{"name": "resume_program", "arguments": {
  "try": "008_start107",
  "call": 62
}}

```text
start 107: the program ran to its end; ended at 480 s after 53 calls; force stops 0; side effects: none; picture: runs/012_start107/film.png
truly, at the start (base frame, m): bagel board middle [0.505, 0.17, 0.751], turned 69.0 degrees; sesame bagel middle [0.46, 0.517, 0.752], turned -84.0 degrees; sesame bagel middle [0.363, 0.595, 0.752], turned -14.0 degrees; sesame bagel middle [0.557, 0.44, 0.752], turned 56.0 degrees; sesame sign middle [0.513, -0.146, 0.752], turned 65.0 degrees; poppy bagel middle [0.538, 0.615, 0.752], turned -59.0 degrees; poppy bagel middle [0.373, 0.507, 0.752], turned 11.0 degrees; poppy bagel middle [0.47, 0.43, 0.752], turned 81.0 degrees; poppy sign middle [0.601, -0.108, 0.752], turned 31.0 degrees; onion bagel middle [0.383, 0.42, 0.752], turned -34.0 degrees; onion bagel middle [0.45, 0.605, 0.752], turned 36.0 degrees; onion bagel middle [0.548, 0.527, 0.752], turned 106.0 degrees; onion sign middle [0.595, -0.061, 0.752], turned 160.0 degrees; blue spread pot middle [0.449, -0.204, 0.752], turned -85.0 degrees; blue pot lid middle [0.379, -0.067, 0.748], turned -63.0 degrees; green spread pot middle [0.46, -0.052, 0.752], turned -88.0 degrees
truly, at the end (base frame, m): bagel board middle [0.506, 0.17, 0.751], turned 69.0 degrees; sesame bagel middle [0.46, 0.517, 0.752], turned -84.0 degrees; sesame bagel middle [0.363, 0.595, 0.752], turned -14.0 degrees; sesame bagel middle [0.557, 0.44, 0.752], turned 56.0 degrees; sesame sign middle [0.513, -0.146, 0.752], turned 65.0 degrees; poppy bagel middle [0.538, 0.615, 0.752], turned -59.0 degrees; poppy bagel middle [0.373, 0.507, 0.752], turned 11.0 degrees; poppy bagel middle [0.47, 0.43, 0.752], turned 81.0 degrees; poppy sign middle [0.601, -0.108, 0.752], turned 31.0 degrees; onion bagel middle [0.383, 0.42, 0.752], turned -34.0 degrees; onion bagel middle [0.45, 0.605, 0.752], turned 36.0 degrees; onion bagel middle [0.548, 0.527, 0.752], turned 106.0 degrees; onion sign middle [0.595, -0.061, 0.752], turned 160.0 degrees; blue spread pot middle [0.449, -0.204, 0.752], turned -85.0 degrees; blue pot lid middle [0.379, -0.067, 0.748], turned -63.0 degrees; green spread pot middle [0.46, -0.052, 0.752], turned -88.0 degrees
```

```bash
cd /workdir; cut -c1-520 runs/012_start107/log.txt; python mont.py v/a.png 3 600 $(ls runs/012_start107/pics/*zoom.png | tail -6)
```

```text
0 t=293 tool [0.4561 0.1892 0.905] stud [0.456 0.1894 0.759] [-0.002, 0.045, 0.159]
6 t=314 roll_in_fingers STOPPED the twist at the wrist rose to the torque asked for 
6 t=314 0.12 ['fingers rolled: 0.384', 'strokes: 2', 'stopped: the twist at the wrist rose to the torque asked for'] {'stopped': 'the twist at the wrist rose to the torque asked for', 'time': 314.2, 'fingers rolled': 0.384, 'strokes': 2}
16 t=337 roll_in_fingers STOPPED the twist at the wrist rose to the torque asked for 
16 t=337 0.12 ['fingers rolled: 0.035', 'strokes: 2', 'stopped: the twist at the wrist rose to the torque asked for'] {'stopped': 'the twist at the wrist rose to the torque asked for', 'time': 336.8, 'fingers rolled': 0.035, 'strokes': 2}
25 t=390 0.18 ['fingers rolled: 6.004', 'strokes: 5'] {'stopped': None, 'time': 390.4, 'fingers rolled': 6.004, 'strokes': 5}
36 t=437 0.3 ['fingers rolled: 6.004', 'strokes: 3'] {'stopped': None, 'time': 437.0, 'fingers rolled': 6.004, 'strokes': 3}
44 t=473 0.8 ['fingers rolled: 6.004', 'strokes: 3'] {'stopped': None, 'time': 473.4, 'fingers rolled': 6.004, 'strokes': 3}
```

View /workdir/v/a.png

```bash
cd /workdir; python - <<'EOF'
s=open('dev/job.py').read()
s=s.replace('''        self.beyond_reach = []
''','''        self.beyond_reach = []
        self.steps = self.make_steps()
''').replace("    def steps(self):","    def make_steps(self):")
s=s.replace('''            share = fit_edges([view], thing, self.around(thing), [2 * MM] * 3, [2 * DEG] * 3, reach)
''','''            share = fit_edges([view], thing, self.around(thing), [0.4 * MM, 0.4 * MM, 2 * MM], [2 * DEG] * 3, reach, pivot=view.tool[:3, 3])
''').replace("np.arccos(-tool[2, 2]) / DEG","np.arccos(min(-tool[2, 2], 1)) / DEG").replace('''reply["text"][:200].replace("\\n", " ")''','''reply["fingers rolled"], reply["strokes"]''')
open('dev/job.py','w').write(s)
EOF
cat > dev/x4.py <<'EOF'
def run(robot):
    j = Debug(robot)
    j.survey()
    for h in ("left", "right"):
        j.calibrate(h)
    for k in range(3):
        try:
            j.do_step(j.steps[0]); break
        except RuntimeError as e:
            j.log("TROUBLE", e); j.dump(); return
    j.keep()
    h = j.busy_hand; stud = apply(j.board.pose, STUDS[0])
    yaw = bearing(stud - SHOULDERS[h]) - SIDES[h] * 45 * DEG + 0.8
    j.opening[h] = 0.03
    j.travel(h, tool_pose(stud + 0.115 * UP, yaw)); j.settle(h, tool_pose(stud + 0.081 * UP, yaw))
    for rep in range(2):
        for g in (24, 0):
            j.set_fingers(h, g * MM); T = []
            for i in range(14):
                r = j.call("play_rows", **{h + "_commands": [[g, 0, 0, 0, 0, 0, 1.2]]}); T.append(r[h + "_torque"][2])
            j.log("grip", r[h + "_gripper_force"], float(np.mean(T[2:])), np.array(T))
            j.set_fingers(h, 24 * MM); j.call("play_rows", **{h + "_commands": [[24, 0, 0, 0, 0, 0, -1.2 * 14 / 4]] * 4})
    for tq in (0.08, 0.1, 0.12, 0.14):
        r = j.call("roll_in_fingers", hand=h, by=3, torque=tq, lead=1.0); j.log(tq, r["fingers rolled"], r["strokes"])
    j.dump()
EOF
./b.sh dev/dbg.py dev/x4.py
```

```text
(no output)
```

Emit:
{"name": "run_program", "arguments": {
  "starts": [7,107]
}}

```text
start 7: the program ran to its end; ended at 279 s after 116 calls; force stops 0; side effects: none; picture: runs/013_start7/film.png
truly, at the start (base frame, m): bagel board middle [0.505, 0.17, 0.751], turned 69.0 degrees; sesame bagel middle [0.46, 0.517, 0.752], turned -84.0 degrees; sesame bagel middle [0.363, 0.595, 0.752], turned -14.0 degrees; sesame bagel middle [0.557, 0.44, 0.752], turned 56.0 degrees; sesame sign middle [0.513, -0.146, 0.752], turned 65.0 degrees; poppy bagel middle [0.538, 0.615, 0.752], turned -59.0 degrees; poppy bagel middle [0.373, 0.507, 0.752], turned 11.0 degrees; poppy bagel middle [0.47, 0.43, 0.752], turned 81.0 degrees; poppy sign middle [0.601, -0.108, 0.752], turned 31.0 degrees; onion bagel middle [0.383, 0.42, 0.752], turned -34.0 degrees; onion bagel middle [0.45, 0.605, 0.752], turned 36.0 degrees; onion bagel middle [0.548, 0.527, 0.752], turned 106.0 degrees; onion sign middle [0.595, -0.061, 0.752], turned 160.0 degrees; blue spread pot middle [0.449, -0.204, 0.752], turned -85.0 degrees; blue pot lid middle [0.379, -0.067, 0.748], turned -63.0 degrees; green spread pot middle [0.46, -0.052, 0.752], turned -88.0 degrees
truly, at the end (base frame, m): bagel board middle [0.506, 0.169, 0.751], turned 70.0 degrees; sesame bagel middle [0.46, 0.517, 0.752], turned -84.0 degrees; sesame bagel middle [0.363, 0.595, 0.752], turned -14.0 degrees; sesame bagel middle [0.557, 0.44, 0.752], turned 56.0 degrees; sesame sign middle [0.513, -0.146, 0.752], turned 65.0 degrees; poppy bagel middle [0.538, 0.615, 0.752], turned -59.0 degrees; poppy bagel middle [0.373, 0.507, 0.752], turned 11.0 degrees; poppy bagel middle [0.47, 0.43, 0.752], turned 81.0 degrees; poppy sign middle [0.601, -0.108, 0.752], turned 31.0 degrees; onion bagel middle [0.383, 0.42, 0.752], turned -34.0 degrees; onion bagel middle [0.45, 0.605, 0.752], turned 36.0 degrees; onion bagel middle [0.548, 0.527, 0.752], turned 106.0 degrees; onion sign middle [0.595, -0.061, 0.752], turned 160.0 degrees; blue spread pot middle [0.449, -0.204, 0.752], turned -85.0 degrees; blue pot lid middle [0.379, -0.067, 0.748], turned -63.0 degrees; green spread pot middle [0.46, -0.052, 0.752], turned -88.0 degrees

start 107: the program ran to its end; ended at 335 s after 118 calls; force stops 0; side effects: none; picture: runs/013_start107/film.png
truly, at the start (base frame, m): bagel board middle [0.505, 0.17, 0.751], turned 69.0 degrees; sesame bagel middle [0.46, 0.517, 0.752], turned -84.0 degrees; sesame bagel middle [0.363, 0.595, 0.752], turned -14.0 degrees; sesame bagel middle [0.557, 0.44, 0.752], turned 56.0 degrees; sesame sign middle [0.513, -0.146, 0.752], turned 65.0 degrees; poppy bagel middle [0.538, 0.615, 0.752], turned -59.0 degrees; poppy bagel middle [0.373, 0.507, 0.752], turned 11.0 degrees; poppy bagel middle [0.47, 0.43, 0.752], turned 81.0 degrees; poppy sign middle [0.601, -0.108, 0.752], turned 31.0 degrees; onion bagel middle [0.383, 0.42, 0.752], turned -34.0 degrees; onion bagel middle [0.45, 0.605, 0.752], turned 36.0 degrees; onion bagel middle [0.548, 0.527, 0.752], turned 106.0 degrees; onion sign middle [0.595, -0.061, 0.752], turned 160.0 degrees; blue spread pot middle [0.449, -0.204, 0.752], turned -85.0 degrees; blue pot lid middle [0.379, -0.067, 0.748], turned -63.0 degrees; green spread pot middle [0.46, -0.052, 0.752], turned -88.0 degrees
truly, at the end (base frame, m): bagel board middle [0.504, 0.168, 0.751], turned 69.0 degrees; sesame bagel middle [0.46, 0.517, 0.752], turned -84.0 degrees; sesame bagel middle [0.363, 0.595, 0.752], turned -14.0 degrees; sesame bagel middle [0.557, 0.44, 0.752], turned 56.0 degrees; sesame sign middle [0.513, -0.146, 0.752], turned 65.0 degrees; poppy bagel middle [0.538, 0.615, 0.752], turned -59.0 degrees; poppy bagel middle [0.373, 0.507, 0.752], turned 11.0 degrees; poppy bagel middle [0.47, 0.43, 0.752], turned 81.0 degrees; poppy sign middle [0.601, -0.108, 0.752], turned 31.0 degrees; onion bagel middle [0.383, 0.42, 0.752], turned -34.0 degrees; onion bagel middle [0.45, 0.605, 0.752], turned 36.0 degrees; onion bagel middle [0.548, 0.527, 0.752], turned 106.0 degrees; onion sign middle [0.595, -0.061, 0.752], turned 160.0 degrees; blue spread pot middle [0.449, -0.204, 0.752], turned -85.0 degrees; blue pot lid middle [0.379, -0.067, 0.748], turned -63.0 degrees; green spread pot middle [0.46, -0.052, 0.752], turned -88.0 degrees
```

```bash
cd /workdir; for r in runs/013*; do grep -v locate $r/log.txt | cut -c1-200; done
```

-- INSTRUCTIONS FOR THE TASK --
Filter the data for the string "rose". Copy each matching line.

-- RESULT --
6 t=314 roll_in_fingers STOPPED the twist at the wrist rose to the torque asked for 
6 t=314 0.12 ['fingers rolled: 0.384', 'strokes: 2', 'stopped: the twist at the wrist rose to the torque asked for'] {'stopped': 'the twist at the wrist rose to the torque asked for', 'time': 314.2, 'fingers rolled': 0.384, 'strokes': 2}
16 t=337 roll_in_fingers STOPPED the twist at the wrist rose to the torque asked for 
16 t=337 0.12 ['fingers rolled: 0.035', 'strokes: 2', 'stopped: the twist at the wrist rose to the torque asked for'] {'stopped': 'the twist at the wrist rose to the torque asked for', 'time': 336.8, 'fingers rolled': 0.035, 'strokes': 2}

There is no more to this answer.